Скорее всего, у нее уже есть четкий план и практически все готово для его осуществления. Не просто так она долго и методично налаживала функционирование подпольной сети в лагере. Но что она задумала? Зачем детали для оружия… Информация…
И все сразу встало на свои места. Вместе с догадкой на Поль опустилось холодное облако тревоги. Мысли о том, что ради задуманного Кэтрин готова была толкнуть ее в постель к врагу, каким бы он не был, даже тем самым жутким страшилищем из россказней заключенных быстро отошли на второй план.
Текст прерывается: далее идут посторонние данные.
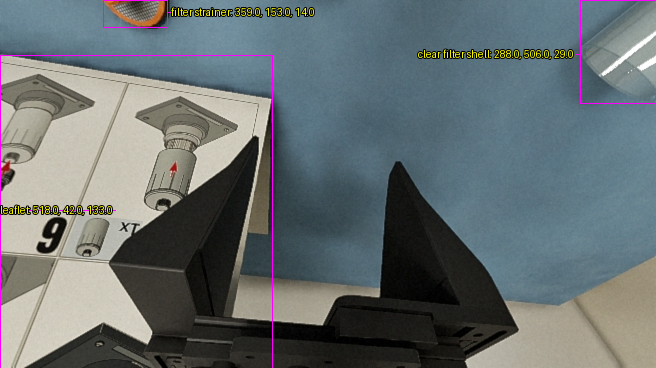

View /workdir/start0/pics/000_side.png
Кэт планировала бунт в лагере. Она стремилась на свободу, жаждала покарать тюремщиков и вернуться к партизанской войне. Ей невыносимо было отсиживаться здесь, пока снаружи продолжаются боевые действия, с ее то беспокойной и страстной натурой. Она была слишком сильной, смелой и энергичной. И совершенно безрассудной, потому что в случае провала смерть грозила бы не только ей, но и всем, кого ей удалось склонить на свою сторону. Но сумасбродная американка относилась к числу тех людей, которые считали, что цель оправдывает средства и, разумеется, жертвы.
– Тебя казнят, – выдохнула Поль.
– Это лучше, чем сгнить тут заживо, – уверенно и гордо возразила Кэтрин и задрала подбородок, – я хочу умереть героиней, а не пленницей.
– Ты умрешь полной дурой, – сказала Поль и с грустью подумала о том, что Кэт в своей одержимости идеями и готовностью умереть за них напомнила ей Монстра.
Сама же Поль не могла, к несчастью, разделить такого энтузиазма бросаться грудью на амбразуру или умирать во имя чего-то великого. Она предпочла бы просто жить, и чтобы живы были ее друзья. И Монстр. Ему она тоже совершенно не желала смерти.
Теперь Поль не могла думать ни о чем другом, кроме самоубийственного плана Кэтрин. Конечно, подруга не посвятила ее в подробности, но не нужно было быть гением, чтобы из фрагментов сложить цельную картинку.
Глаза у американки горели, она словно выздоровела после долгой болезни и снова стала прежней собой. И в силу этих обстоятельств, Поль особенно боялась идти в допросную. Вдруг Монстр снова полезет в ее сознание и обнаружит там ее переживания на счет готовящегося бунта? Вряд ли ему это понравится.
Но Поль повезло: в следующую встречу Рихард принес с собой не только армейские пайки, но и толстые красивые альбомы по искусству. Видимо, именно так он расценил просьбу о книгах с картинками – очень буквально. И Поль было стыдно признаться в том, что она имела в виду обычные, художественные книги с иллюстрациями. Когда в Алжире она училась читать, что давалось ей довольно трудно, она предпочитала именно те издания, где были изображения, которые можно было разглядывать часами, спрятавшись в чулане лавки Гловача.
Но выбирать особенно не приходилось. К несчастью, альбомы по искусству были на немецком, хотя в них тоже нашлось много интересного для девушки – хорошая, красивая бумага, качественная печать и красочные цветные репродукции. Разглядывая эти сокровища, Поль даже забыла о своих переживаниях, связанных с Кэтрин. Монстр перевел ей несколько надписей и немного рассказал о художниках, чьим кистям принадлежали картины, а также о том, что все они представители романтизма, которому сильно симпатизировал Фюрер и военная верхушка. Когда мужчина попытался объяснить Поль, что такое романтизм, девушка обиженно надулась и возразила, что не настолько глупа. Все-таки ее соседом и другом был Фалих, учившийся в школе искусств и прожужжавший ей все уши об эпохах, жанрах и стилях.